En 1904, cuando estalló la Guerra Ruso-Japonesa, Kárbyshev estuvo en el epicentro de las batallas. Participó en el famoso combate en la ciudad de Mukden; fue condecorado con las Órdenes de San Vladimiro (de IV categoría), Santa Ana (de III y IV categorías) y San Estanislao (de II y III categorías).

En 1911 se licenció en la Academia de Ingeniería Militar de Nikolái con mención de excelencia. Como ingeniero bélico en el cargo de comandante de una compañía de minas, participó en la construcción de la fortaleza de Brest, en la ciudad de Brest-Litovsk.

Desde principios de la Primera Guerra Mundial, Kárbyshev participó en las batallas con el cargo de ingeniero de la división.

En 1915, durante el asedio de la fortaleza Przemysl, resultó herido en un pie. Por su audacia y valentía fue condecorado con la Orden de Santa Ana y ascendido al rango de teniente-coronel. Kárbyshev participó en la victoriosa Ofensiva de Brusilov en verano de 1916, en Galitzia y Bucovina.

Entró en la Guardia Roja en 1917 y participó en la guerra civil rusa como ingeniero militar, talentoso constructor de fortificaciones. Tras comenzar su servicio en las filas del Ejército Rojo en 1918, Kárbyshev realizó una carrera brillante como comandante, profesor de la Academia Militar, catedrático y científico bélico de ingeniería, con el rango de general de división.

La entereza ante el enemigo

El 22 de junio de 1941, el comienzo de la Gran Guerra Patria, Kárbyshev se encontraba en el Estado Mayor del 3.º Ejército, en Bielorrusia, en la ciudad fronteriza de Grodno. Después, en agosto, en los alrededores de la ciudad de Moguiliov, estuvo en el asedio.

En un combate a orillas del río Dniéster, el 8 de agosto, resultó herido. En estado grave, inconsciente, el general Kárbyshev fue hecho prisionero.

Durante su cautiverio pasó por muchos centros de exterminio nazis: Hammelburg, Flossenbürg, Majdanek, Auschwitz y otros campos de concentración.
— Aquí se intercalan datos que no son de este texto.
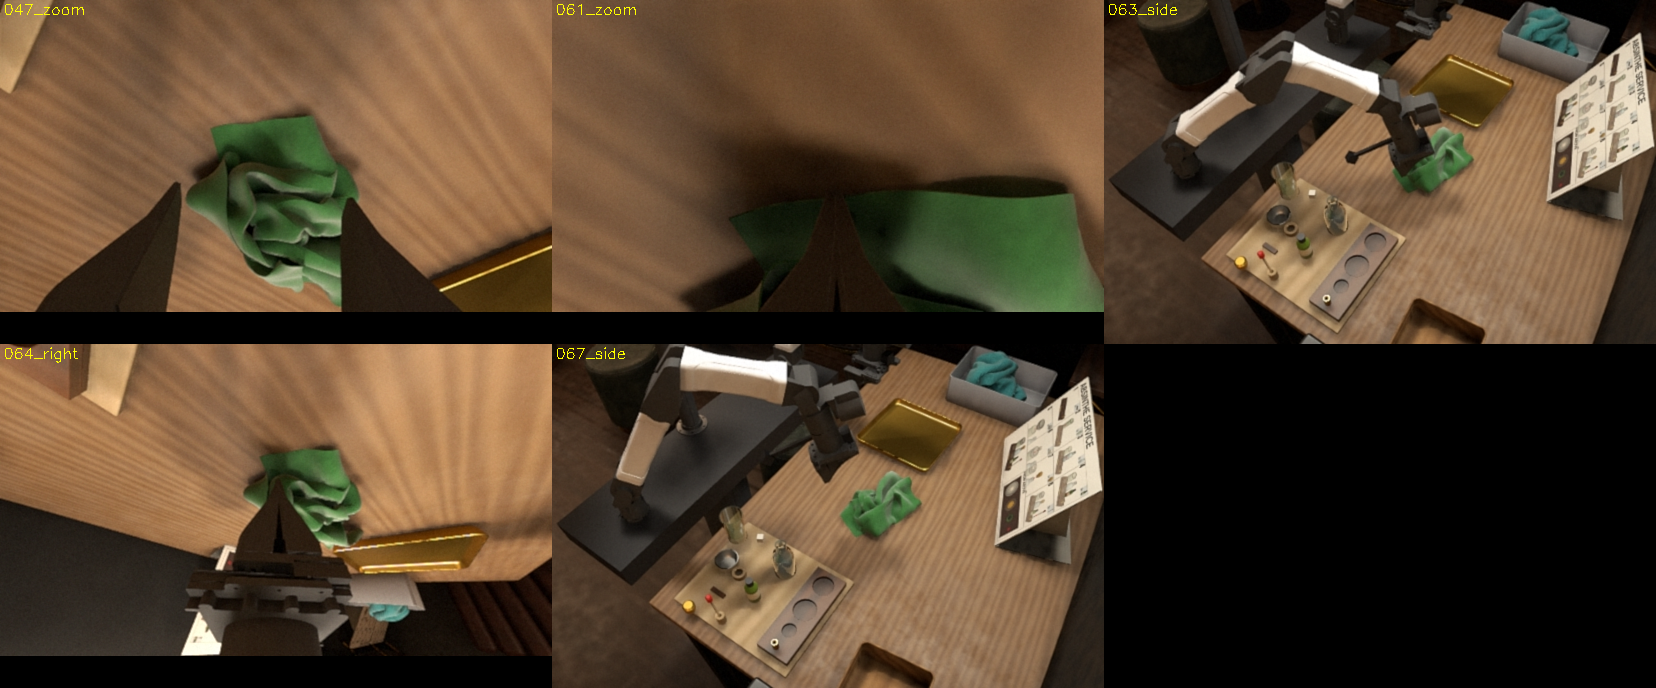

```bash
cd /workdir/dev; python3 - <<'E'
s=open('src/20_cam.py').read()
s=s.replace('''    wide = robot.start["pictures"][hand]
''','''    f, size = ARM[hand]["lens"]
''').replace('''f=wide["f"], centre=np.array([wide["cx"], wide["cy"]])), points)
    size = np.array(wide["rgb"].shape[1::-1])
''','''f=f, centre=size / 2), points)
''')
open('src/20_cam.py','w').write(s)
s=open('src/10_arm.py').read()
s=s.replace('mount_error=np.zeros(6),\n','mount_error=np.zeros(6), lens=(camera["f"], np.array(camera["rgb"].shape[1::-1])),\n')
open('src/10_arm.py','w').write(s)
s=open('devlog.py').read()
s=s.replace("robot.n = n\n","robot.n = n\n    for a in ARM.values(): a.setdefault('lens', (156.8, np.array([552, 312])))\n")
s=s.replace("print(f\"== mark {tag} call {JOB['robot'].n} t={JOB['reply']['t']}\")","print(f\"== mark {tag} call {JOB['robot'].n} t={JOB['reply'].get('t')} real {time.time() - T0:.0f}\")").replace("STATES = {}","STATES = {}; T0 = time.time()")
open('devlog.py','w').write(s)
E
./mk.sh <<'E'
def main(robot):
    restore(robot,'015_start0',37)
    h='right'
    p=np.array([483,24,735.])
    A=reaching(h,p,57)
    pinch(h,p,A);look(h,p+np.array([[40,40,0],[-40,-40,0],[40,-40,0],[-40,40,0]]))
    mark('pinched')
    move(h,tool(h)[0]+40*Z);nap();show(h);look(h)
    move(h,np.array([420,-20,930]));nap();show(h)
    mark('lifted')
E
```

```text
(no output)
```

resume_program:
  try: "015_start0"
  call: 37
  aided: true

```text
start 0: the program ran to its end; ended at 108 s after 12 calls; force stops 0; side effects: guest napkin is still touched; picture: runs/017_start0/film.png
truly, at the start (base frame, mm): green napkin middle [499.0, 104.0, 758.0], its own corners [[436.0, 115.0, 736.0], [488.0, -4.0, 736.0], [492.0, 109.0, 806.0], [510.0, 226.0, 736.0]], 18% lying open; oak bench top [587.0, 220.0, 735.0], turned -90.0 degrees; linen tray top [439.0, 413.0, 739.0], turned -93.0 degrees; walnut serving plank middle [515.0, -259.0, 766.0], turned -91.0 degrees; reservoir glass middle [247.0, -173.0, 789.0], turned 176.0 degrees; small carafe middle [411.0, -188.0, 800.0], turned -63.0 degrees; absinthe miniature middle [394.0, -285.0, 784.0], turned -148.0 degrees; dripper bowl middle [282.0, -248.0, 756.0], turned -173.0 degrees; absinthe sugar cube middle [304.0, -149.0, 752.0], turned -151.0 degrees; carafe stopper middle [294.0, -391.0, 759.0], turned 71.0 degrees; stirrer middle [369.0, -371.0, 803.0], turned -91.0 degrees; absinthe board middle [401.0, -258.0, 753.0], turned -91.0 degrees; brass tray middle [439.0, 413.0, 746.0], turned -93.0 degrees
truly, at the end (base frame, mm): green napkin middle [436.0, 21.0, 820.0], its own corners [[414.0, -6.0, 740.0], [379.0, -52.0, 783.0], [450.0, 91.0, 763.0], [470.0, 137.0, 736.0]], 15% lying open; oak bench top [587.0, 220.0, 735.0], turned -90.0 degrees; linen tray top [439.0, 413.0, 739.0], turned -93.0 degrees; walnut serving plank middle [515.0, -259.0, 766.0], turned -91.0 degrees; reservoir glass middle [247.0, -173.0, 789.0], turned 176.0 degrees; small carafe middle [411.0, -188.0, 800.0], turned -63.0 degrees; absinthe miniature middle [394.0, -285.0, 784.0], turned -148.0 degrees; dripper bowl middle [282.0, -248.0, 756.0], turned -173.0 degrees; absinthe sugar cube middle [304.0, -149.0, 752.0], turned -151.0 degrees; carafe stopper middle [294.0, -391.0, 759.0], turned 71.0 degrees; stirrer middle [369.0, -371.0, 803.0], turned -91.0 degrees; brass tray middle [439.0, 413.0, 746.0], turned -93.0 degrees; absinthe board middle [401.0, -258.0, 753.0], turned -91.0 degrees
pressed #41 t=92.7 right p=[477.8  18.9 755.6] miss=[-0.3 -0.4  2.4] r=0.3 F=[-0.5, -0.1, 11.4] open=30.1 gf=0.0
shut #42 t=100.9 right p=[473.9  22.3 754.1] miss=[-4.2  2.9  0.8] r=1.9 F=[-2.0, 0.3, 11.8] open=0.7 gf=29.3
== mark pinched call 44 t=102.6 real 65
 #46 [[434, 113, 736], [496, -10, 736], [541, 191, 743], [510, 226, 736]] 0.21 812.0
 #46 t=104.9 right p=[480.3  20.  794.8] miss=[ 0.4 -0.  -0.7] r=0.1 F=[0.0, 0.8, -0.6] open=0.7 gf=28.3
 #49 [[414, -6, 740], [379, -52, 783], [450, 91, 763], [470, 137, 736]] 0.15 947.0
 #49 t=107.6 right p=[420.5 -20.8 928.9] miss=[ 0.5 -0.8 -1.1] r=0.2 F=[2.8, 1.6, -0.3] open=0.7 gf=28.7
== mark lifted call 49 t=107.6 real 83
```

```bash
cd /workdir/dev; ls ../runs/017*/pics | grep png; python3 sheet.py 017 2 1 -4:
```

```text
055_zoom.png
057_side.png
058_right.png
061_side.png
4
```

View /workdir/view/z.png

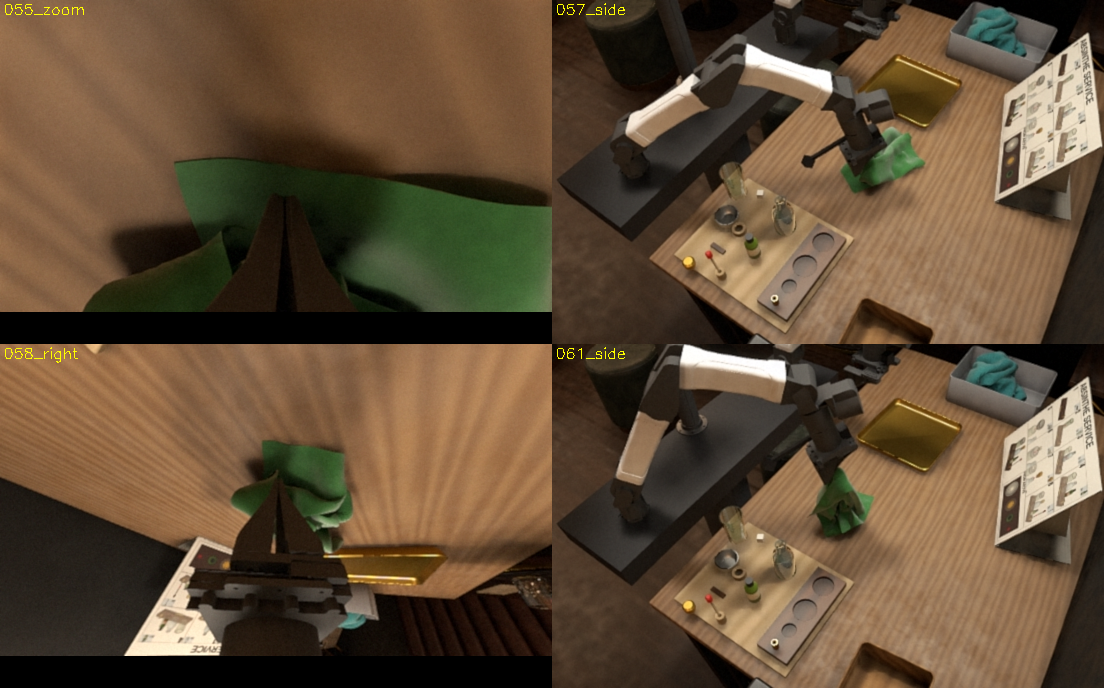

Pese a su edad (el general ya había cumplido 64 años) participó con otros prisioneros de guerra activamente en el movimiento de resistencia.

Mauthausen-Gusen, desde 1940  un campo de concentración ubicado en Austria, fue el campo de exterminio más grande de toda la zona nazi de Europa. Los fascistas utilizaban a los prisioneros como esclavos, en particular, en las canteras de granito. Desde octubre de 1941 toda la red de campamentos de Mauthausen-Gusen se convirtió en un lugar de trabajo de prisioneros de guerra.

En muchas ocasiones los oficiales fascistas hicieron todo lo posible para persuadir al general soviético para que colaborara con los poderes de Wermacht y trabajara para la Alemania nazi.

De aquellos momentos nació su famoso lema: “No hay la victoria más grande que la victoria sobre uno mismo. Lo principal es no caer de rodillas ante el enemigo”.

A Kárbyshev le prometieron la liberación del campo de concentración, apartamentos privados... Además, le ofrecieron el acceso libre a todas las bibliotecas y depósitos de libros en Alemania y la posibilidad de trabajar con documentos de ingeniería militar y de conocimientos científicos que le interesaban.

Pero todo fue en vano: Dmitri Kárbyshev rechazó todas las propuestas para colaborar con los fascistas.

“No he perdido mis principios junto con los dientes que se me han caído en cautiverio por carencia de vitaminas. Soy un soldado y soy fiel a mi deber. Y este deber me prohíbe trabajar para el país que está en guerra con mi patria”, manifestó el general.

El 18 de febrero de 1945, por la noche, menos de tres meses antes del final de la Segunda Guerra Mundial, en el campo de Mauthausen los fascistas lanzaron chorros de agua fría a Kárbyshev y otros prisioneros  militares —cerca de 500 personas— que estaban de pie a la intemperie y completamente desnudos. El general Kárbyshev y sus compatriotas murieron al convertirse poco a poco en verdaderas rocas de hielo.

El 16 de agosto de 1946 a Kárbyshev le fue otorgado el galardon de Héroe de la Unión Soviética a título póstumo.

En muchas ciudades de Rusia hay calles que llevan el nombre del general Kárbyshev. También se bautizó con su nombre un planeta del sistema solar.

Cerca de la entrada del monumento conmemorativo creado en lugar del campo de concentración de Mauthausen fue instalado una estatua del general Kárbyshev hecha de mármol blanco: el monumento al hombre que se convirtió en una roca de hielo pero no traicionó a su patria.